Peut-il pour autant assurer que parmi les 300 clients de Biowest, dont de nombreux sont des revendeurs, aucun n’a utilisé ce sérum à la traçabilité mensongère pour fabriquer un vaccin ou des médicaments ? L’enquête a permis d’établir que l’autre Français mis en examen dans cette affaire, Roger M., a écoulé via sa société DAP des milliers de litres de sérum fœtal bovin estampillés “français” alors qu’ils avaient été achetés en Amérique du Sud.
Au grand regret de l’accusation, les investigations n’ont pas permis de démontrer l’usage final de ce sérum. Le chef d’accusation de tromperie aggravée n’a pas été retenu contre Henner B., renvoyé pour tromperie, escroquerie et établissements d’attestations faisant état de faits matériellement inexacts. Selon une source proche du dossier, les juges ont estimé le risque pour l’homme et l’animal “très hypothétique”.
Un autre scandale en Autriche en 2013
Les avocats de Biowest engagés par les nouveaux dirigeants ont le sentiment d’un “gâchis”. “On aurait pu démontrer des infractions beaucoup plus larges si on avait été au bout de la démarche, regrette Jean de Bary. On a le sentiment que cette affaire a été traitée comme un petit dossier quand elle est arrivée au pôle santé.” Les potentielles conséquences sanitaires, selon lui, restent en suspens.
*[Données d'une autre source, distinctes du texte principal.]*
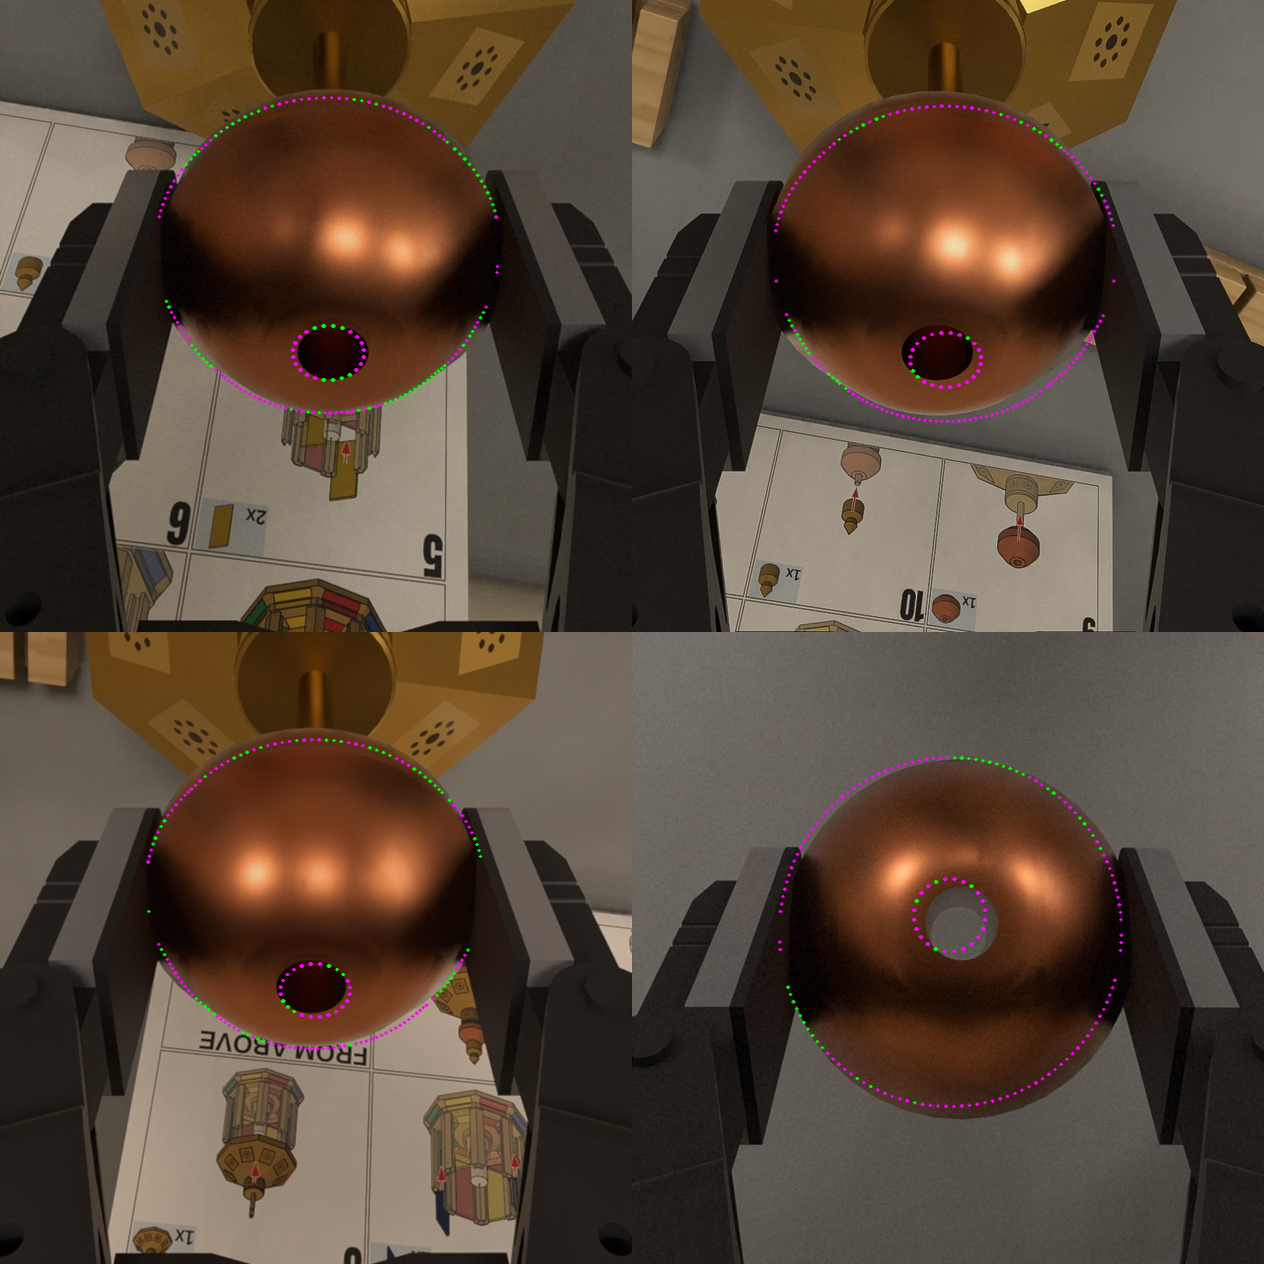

La rupture de la chaîne de la traçabilité peut, par exemple, fausser les résultats d’une recherche scientifique, si le sérum bovin est porteur d’un virus non signalé. Quant à l’ESB, il n’est pas détectable dans le produit.
Comme l’expliquait en 2000 l’Agence française de sécurité sanitaire des produits de santé (Afssaps, devenue depuis ANSM), les “produits d’origine bovine, utilisés comme réactifs au cours de la préparation du vaccin, sont éliminés au cours du procédé et n’entrent pas dans la composition du produit fini“.
Reste que la même année, le vaccin poliomyélitique oral des laboratoires Medeva a été retiré du marché par l’Agence du médicament du Royaume-Uni car il avait été fabriqué à partir de sérum bovin britannique, susceptible d’être porteur de l’ESB.
L’affaire Biowest est-elle un cas isolé ? En 2013, l’entreprise autrichienne PAA Laboratories a dû être fermée par son nouveau propriétaire, General Electric, après des révélations sur ses pratiques délictueuses : le sérum fœtal bovin était mélangé avec d’autres ingrédients pour augmenter les quantités.
Ironiquement, ce scandale a fait gagner des parts de marché au concurrent français Biowest. Qui redoute “un effet boomerang” avec le procès à venir. Dans ce contexte, certains plaident pour la mise au point d’un sérum synthétique, que ce soit pour des questions de sécurité ou de défense de la cause animale. Des essais sont menés en ce sens. Mais selon un spécialiste, “cela coûte très cher à développer“.